Responsibilities you can expect in this role include:
- Provides direction for development of protocols, study designs, plans and oversees study execution and vendor management, if applicable, for all human factors activities including: summative and formative human factor studies, heuristic evaluations and user research
- Drive customer and patient-focused product innovation by leading the human factors engineering processes within the organization, including the execution of standard operating procedures.
- Works closely with a cross-functional development team throughout a product development effort to ensure that user needs, usability requirements, and use errors are identified and addressed in the design process.
- Lead analytic human factors activities (e.g., use FMEA, task analysis, heuristic evaluation) for the purposes of “design input,” risk assessment and mitigation, and protocol development.
- Lead the development and execution of formative and summative evaluations at various stages of product development from early prototypes through formal FDA-mandated validation.
- Work closely with development engineers and R&D Management to ensure the HF/UE process is followed through all phases of the system lifecycle.
- Engage Quality and Regulatory to drive development of processes documentation to meet regulatory requirements.
- Collaborate with external Human Factor Engineering consultancies, internal stakeholders and partner organizations.
- Advance the development of the Human Factors engineering team by acting as a mentor and leader for less experienced Human Factors engineers.
- Manages all usability and user research studies from early to late stage of device development providing input to device and packaging design and development.
- Provides expert Human Factors input to delivery system development and engineering groups based on usability activity results.
- Prepares technical documents for usability files within the DHF and as input to regulatory submission.
- Contribute to recruitment and development of a team of 6-10 scientists including experts in usability/ human factors.
- Partner with Human Factors Project Managers to help ensure technical oversight of planning and execution of internal and vendor-based usability studies.
- Partner with Regulatory to serve as an opinion leader in the drug delivery device and pharma industry on human factors.
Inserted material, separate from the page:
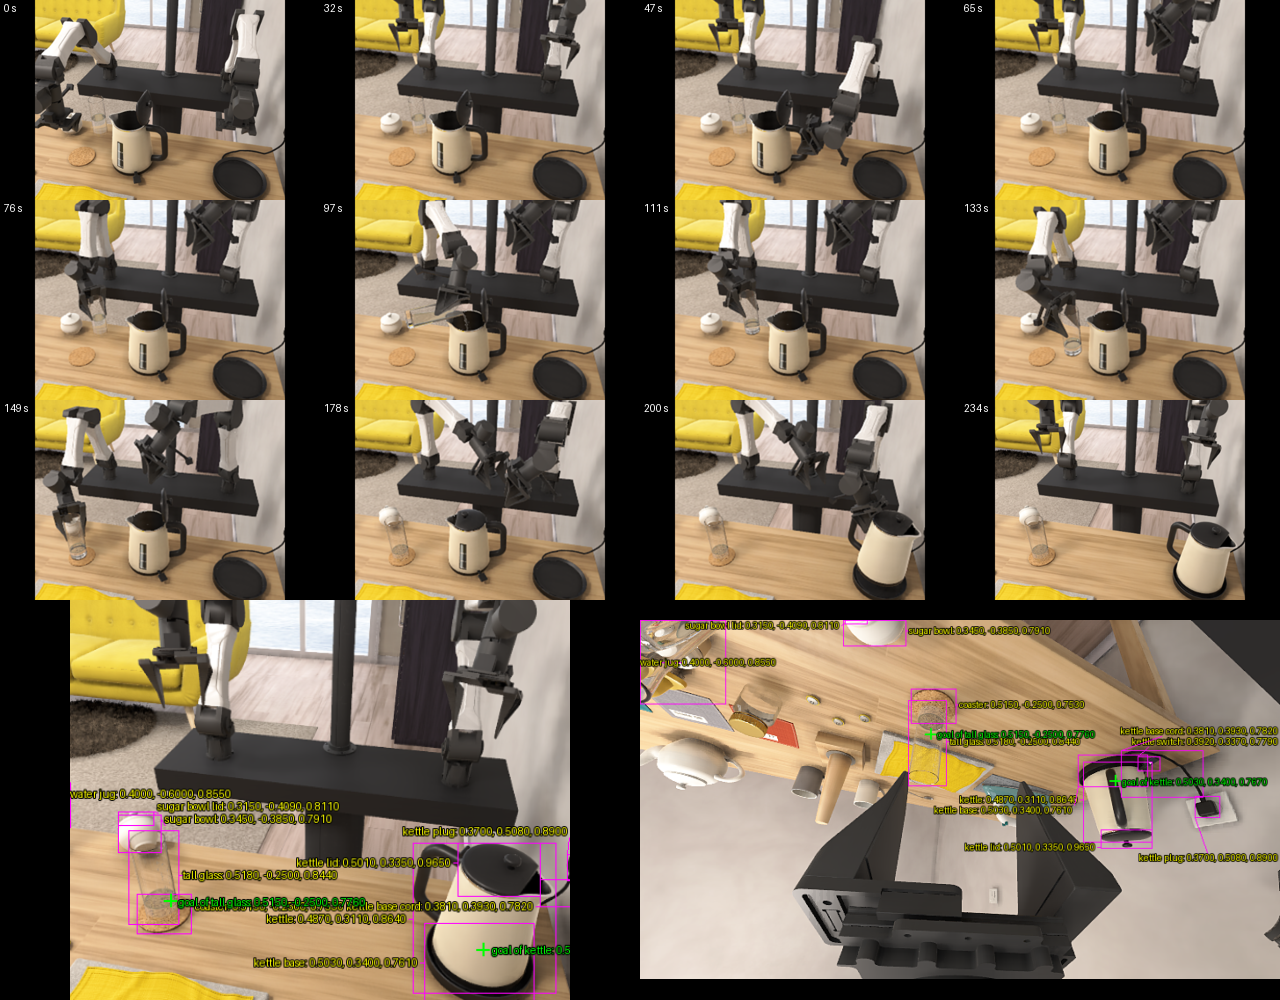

It is also important you ensure the following:
- User capabilities and limitations and their associated use-related risks are appropriately addressed in planning, requirements development and risk management
- User performance characteristics and their associated benefits and risks assist in deciding among alternatives
- Compliance to relevant standards (IEC 62366, ANSI/AAMI HE75) and FDA guidance is adequately addressed in Human Factors processes and deliverables
- MS in engineering or related sciences with specialization in Human Factors / Usability Engineering in the Medical or Pharmaceutical industry
- Extensive experience (8+ years) in development of medical devices or combination products and their regulatory requirements
- In-depth technical knowledge of HF methods and deliverables throughout the entire product development lifecycle that ensures compliance to relevant standards (IEC 62366, ANSI/AAMI HE75) and FDA guidance
- Qualified candidates must be legally authorized to be employed in the United States. Lilly does not anticipate providing sponsorship for employment visa status (e.g., H-1B or TN status) for this employment position
- Estimated travel (domestic and international) is approximately 25% per year
- Location: Indianapolis, IN LTC-N
- Experience with regulatory agencies interactions and / or regulatory submissions of delivery devices and combination products
- Demonstrated capability in the development of usability study protocols and reports including usability root cause analysis and risk benefit analysis
- Familiarity with managing consulting relationships to execute usability activities
About Eli Lilly and Company
At Lilly, we unite caring with discovery to make life better for people around the world. We are a global healthcare leader headquartered in Indianapolis, Indiana. Our 39,000 employees around the world work to discover and bring life-changing medicines to those who need them, improve the understanding and management of disease, and give back to our communities through philanthropy and volunteerism. We give our best effort to our work, and we put people first. We’re looking for people who are determined to make life better for people around the world.
Lilly is an EEO/Affirmative Action Employer and does not discriminate on the basis of age, race, color, religion, gender, sexual orientation, gender identity, gender expression, national origin, protected veteran status, disability or any other legally protected status.